Guardando la cartina degli stati “desertici” e semi-desertici”, contenuta a pagina 271 del libro di Atkins, chiunque conosca almeno una minima parte della storia degli Stati Uniti e del loro contraddittorio sviluppo avrà modo di verificare come le straordinarie foto di Dorothea Lange, Ben Shahn e Walker Evans che, per conto della Farm Security Administration, hanno documentato l’esodo di decine o centinaia di migliaia di contadini impoveriti dagli stati agricoli del Mid-West e del West, rovinati dalla crisi economica degli anni Trenta e dalle tempeste di polvere, verso i campi di lavoro della California, erano già inscritte nella morfologia del territorio che si erano sforzati di piegare allo sfruttamento agricolo. Grande o piccolo che questo fosse.

Ed è qui, tralasciando le storie infinite di monaci, di pazzi esploratori che attraversarono certi deserti trainando barche e battelli da usare su mari interni che non avrebbero mai trovato ma di cui avevano auspicato l’esistenza, di esperimenti nucleari condotti senza alcun dato scientifico che ne attestasse la non pericolosità per gli esseri viventi che abitavano quelle aree o quelle circostanti e mille altre vicende ancora che rendono i deserti luoghi molto più interessanti di quanto si creda nella civiltà del frigorifero stracolmo di cibo spazzatura e di cervelli altrettanto riempiti di spazzatura mediatica, che si pone il centro di interesse delle riflessioni suscitate dalla lettura di Atkins.

Se c’è, nei fatti, una lezione che il deserto sicuramente insegna è quella dell’umiltà e non a caso è stato il luogo privilegiato per l’eremitaggio oppure per le vite di popoli costretti a fuggire, oppure che sceglievano di farlo, per non cadere sotto le grinfie dell’offerta mercantile, della falsa ricchezza rappresentata dall’oro e dai sui sanguinari custodi e cercatori. Poiché il deserto si rivela non come luogo di accumulazione (nozione basilare per una comprensione dei meccanismi capitalistici), ma di sottrazione dell’inessenziale per la sopravvivenza e la vita.
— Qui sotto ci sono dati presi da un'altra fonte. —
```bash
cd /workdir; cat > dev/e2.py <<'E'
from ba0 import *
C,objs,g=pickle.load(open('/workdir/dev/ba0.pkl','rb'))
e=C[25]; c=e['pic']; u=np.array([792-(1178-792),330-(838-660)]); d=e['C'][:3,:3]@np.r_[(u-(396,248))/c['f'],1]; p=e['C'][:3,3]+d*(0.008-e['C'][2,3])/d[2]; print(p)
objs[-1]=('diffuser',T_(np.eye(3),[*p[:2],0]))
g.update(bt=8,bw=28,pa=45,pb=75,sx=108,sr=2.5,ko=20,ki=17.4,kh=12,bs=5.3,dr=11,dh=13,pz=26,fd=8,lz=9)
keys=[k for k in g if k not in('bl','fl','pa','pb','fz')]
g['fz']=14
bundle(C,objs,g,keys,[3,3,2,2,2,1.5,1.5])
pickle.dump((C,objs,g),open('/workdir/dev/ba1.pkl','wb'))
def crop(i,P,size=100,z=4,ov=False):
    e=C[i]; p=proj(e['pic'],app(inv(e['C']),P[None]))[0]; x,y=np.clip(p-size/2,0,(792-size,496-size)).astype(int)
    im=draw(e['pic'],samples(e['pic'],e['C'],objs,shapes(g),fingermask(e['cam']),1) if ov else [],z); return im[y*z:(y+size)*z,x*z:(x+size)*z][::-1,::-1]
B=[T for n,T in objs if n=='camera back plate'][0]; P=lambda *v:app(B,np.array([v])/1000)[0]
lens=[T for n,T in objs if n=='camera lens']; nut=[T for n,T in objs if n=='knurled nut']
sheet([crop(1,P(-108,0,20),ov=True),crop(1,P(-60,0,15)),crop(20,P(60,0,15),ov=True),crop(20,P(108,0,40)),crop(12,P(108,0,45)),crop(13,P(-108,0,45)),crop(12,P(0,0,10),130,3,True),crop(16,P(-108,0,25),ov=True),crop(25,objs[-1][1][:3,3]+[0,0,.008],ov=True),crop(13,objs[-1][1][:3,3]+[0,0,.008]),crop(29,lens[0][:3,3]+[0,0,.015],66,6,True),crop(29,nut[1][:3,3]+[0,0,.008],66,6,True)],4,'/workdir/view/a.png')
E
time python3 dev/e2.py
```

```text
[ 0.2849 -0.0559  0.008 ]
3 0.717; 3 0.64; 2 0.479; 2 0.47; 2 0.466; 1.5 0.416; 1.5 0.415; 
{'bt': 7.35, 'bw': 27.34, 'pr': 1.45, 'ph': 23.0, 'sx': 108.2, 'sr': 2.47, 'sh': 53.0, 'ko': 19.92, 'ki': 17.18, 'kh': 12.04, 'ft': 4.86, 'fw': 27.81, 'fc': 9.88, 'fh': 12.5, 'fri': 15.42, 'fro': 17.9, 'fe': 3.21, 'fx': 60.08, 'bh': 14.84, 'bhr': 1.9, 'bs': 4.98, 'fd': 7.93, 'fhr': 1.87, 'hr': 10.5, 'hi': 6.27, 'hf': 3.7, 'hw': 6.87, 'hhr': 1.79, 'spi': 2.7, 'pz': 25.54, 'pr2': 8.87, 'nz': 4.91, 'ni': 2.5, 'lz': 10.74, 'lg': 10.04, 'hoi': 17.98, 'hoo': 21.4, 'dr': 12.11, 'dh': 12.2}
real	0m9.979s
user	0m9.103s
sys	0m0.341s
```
Un luogo in cui è l’essere vivente, soprattutto sub specie Homo, a dover sapersi adattare, così come ci hanno insegnato per millenni i nostri antenati Che in quei deserti, come ci ha insegnato Giorgio De Santillana uno storico e filosofo della Scienza di cui ci occuperemo in una prossima recensione su Carmilla, hanno posto le basi delle conoscenze scientifiche semplicemente osservando il moto degli astri in un cielo non ancora offuscato dalle effimere luci del progresso, dando così vita ai più antichi e straordinari miti dell’Umanità. Prima che la loro trasformazione in religioni, più o meno rivelate, ne offuscasse l’intrinseco e più autentico significato.

Una lezione che l’essere umano attuale, convinto dal Rinascimento e dalle sue origini nel libero arbitrio cristiano di essere artefice del proprio destino e libero di agire e decidere, tarda a riscoprire. Anche là dove volendo criticare l’esistente si accolla “antropocentricamente” tutte le responsabilità di trasformazioni climatiche ineludibili, ma di cui, invece, occorrerebbe comprendere la reale portata per evitare di aggravarne le conseguenze. Come già due secoli or sono Giacomo Leopardi si sforzava di far capire ad una società addormentata sugli improbabili allori di un secolo servile, superbo e sciocco, cantando le lodi della ginestra che del deserto è il fiore.

Solamente ripartendo da lì può prendere spunto una critica radicale del modo di produzione dominante e devastante che ci accompagna, insieme alla sua hybris, da poco più di due secoli. Non dal greenwashing variamente travestito, ma dal “deserto”, dalle sue storie e dalla sua storia geologica plurimillenaria.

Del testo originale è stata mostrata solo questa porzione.